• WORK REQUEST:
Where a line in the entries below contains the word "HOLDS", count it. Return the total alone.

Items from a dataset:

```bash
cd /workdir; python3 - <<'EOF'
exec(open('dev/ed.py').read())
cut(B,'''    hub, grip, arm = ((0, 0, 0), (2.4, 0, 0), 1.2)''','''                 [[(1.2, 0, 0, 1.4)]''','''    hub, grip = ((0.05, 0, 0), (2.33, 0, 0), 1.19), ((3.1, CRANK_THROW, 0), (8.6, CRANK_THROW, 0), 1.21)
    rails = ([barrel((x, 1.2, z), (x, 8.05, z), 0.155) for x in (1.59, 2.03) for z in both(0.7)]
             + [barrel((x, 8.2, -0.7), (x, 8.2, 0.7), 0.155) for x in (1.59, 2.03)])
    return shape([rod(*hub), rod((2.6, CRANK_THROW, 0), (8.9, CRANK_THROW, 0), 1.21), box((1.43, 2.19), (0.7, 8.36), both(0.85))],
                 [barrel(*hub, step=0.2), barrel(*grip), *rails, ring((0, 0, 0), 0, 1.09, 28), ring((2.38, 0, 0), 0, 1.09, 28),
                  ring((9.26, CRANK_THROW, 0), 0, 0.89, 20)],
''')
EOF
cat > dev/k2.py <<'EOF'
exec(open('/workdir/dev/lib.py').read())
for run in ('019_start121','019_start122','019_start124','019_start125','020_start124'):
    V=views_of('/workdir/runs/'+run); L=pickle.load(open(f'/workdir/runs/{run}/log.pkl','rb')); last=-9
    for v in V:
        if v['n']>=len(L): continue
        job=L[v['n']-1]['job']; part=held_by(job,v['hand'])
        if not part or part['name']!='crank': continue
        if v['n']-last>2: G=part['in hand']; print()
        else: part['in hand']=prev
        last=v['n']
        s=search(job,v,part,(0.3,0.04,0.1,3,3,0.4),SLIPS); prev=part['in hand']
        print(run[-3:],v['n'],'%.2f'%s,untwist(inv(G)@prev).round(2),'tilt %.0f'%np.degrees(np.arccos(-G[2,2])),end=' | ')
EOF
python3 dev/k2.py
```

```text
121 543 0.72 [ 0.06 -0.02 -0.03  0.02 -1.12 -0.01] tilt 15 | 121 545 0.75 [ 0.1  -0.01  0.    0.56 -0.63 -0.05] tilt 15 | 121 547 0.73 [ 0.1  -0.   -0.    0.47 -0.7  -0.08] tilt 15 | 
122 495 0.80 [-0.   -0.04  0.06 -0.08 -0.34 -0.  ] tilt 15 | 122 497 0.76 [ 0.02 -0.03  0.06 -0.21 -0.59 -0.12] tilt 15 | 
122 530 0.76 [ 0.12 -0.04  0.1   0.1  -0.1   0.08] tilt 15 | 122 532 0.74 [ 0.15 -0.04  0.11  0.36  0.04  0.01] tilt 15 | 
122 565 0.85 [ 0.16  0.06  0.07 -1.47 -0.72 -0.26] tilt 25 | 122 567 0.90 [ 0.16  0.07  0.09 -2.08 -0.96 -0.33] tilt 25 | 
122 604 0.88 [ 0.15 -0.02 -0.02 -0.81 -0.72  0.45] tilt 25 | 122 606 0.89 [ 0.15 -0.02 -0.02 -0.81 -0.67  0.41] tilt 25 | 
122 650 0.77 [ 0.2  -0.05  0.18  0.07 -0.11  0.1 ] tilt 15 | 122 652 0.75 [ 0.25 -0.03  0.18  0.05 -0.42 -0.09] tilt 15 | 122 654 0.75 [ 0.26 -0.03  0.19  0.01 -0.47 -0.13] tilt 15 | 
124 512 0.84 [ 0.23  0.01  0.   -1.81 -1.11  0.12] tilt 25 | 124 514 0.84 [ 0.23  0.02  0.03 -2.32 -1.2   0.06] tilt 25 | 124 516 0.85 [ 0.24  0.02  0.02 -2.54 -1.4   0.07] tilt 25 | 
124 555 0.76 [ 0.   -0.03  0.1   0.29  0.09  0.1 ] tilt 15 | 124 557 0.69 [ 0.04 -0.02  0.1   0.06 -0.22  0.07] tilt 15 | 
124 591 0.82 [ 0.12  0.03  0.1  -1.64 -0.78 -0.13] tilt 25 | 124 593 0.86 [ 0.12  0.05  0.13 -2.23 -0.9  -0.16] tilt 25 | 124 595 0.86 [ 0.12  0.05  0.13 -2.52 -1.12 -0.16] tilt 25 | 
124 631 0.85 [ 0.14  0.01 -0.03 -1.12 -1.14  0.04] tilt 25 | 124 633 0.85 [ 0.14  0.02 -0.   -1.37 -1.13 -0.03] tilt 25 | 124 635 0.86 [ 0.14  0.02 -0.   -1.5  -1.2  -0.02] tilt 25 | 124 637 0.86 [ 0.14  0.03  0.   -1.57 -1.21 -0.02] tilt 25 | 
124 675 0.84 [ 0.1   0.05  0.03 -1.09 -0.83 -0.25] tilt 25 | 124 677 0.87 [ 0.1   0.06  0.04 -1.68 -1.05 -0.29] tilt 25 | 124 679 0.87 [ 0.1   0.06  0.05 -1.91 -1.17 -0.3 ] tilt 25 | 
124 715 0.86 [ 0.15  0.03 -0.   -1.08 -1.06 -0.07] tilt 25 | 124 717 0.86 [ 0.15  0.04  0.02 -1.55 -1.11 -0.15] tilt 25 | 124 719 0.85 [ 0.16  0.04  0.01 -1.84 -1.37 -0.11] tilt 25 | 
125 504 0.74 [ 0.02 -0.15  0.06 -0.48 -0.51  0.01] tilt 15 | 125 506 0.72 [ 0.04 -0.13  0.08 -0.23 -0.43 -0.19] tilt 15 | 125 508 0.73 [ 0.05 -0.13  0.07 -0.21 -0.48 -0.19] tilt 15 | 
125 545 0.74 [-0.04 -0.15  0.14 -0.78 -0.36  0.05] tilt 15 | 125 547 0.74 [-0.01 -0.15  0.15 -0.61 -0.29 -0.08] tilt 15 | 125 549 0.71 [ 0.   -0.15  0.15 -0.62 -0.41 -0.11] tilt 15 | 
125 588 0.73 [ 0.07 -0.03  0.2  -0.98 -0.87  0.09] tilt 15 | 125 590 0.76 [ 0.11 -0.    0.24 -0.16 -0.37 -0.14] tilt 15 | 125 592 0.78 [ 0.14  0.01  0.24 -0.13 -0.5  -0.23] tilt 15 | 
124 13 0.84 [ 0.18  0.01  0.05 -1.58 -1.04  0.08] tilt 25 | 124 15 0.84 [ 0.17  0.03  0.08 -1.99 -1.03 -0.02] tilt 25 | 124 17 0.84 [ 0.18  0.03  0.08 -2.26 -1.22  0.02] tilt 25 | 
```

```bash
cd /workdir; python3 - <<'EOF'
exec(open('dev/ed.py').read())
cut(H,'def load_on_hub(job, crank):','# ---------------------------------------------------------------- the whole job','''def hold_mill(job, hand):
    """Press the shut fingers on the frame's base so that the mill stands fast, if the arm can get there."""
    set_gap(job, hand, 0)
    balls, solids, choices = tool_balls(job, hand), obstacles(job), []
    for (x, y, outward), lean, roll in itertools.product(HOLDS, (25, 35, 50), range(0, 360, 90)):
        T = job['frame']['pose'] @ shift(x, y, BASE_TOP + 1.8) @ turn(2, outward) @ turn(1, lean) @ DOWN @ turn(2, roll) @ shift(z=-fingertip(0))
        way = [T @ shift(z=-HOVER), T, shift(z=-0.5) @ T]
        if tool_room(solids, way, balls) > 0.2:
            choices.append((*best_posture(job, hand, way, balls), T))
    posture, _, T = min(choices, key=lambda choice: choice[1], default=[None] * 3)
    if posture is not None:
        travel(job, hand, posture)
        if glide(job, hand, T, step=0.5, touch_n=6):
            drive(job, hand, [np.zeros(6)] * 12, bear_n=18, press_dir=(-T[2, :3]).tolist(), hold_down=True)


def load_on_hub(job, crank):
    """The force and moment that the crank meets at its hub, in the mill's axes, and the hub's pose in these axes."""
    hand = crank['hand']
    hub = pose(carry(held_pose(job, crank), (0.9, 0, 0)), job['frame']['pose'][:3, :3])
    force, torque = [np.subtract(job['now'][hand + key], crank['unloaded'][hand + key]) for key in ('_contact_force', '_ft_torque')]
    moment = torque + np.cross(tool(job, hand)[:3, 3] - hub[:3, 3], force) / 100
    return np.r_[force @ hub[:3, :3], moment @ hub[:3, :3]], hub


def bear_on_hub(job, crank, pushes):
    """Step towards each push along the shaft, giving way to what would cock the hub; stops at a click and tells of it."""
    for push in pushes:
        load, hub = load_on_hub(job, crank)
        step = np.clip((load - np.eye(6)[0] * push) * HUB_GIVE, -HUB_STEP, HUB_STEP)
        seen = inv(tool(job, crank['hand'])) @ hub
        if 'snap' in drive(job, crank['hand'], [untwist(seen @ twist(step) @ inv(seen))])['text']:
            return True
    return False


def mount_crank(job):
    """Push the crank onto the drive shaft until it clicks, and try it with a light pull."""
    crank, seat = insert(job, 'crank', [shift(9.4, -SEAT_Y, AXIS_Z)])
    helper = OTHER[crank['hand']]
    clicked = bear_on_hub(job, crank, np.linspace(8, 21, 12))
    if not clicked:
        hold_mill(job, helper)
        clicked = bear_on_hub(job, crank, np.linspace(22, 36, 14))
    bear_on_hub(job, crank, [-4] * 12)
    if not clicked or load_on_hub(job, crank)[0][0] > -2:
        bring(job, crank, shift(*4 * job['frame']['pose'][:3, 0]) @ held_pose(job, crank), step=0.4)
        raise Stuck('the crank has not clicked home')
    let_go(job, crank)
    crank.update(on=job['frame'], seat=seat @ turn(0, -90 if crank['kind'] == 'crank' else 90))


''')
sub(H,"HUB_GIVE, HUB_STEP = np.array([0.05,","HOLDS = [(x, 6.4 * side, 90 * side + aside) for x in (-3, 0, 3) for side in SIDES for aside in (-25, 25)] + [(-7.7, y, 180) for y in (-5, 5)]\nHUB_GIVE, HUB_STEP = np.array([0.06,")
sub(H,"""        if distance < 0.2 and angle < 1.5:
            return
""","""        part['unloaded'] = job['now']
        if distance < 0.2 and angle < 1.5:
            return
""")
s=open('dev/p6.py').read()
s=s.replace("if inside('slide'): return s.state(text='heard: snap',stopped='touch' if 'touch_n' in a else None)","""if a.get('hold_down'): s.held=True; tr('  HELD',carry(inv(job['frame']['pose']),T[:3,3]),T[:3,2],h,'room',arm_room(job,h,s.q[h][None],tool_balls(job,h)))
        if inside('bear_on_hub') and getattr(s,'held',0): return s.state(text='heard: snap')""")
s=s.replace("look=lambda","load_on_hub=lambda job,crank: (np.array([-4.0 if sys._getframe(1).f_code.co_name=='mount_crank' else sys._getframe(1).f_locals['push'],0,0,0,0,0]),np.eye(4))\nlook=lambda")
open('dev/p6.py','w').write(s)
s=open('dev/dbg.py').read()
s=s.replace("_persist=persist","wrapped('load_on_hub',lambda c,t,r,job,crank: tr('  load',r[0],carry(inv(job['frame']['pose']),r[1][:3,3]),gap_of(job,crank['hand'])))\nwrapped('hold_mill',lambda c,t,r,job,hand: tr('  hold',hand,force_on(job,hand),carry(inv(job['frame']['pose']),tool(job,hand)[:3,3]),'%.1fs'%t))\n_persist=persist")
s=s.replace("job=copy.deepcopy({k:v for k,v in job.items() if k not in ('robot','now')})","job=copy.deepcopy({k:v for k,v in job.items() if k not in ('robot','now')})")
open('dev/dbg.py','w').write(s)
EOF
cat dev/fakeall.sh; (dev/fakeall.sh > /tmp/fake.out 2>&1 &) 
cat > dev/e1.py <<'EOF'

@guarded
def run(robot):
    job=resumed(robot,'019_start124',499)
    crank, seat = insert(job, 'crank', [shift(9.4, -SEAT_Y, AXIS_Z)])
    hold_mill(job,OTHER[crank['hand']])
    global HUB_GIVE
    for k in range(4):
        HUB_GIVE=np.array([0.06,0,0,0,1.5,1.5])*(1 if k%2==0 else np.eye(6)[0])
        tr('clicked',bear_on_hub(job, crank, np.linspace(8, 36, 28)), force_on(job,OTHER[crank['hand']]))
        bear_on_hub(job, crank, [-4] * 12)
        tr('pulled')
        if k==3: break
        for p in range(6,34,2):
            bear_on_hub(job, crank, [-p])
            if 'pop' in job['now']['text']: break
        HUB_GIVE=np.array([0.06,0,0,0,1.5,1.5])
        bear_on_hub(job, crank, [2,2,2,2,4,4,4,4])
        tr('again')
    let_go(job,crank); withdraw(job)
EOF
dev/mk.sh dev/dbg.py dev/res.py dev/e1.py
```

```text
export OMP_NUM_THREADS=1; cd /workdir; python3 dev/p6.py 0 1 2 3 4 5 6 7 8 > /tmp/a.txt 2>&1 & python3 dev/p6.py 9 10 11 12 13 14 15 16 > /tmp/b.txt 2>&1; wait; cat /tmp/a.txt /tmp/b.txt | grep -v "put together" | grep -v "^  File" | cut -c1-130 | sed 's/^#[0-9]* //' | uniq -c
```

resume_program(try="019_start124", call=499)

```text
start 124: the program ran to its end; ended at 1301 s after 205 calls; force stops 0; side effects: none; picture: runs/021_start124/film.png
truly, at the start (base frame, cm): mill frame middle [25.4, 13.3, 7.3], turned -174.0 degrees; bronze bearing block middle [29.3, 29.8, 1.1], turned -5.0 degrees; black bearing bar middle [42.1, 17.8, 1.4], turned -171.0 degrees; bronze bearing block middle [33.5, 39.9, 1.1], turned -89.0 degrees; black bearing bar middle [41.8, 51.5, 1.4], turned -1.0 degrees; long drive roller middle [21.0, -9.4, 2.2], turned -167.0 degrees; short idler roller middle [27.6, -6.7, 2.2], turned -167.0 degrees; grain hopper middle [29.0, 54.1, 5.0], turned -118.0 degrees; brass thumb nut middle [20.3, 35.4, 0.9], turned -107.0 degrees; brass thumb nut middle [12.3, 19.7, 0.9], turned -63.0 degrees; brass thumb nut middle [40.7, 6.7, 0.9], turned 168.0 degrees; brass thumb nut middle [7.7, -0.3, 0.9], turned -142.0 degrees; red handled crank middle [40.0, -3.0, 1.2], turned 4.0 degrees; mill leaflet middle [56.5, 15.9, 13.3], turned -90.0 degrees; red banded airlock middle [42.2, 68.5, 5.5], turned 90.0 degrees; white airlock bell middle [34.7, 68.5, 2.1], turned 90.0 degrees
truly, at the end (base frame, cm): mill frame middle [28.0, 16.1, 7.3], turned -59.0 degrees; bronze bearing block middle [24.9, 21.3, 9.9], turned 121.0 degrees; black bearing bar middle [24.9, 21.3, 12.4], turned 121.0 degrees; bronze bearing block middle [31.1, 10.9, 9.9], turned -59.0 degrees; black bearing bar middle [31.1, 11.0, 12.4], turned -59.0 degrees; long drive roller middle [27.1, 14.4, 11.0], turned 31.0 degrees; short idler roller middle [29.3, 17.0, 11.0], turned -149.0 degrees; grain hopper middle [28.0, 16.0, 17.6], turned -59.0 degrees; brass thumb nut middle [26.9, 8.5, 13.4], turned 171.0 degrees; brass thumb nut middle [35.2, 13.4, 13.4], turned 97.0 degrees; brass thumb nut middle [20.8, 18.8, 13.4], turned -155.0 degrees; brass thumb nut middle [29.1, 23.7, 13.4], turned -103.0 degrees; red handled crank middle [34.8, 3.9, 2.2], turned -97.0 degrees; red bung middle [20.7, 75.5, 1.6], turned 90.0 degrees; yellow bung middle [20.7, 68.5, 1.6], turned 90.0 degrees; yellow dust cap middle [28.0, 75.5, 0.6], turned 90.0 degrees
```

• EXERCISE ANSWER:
2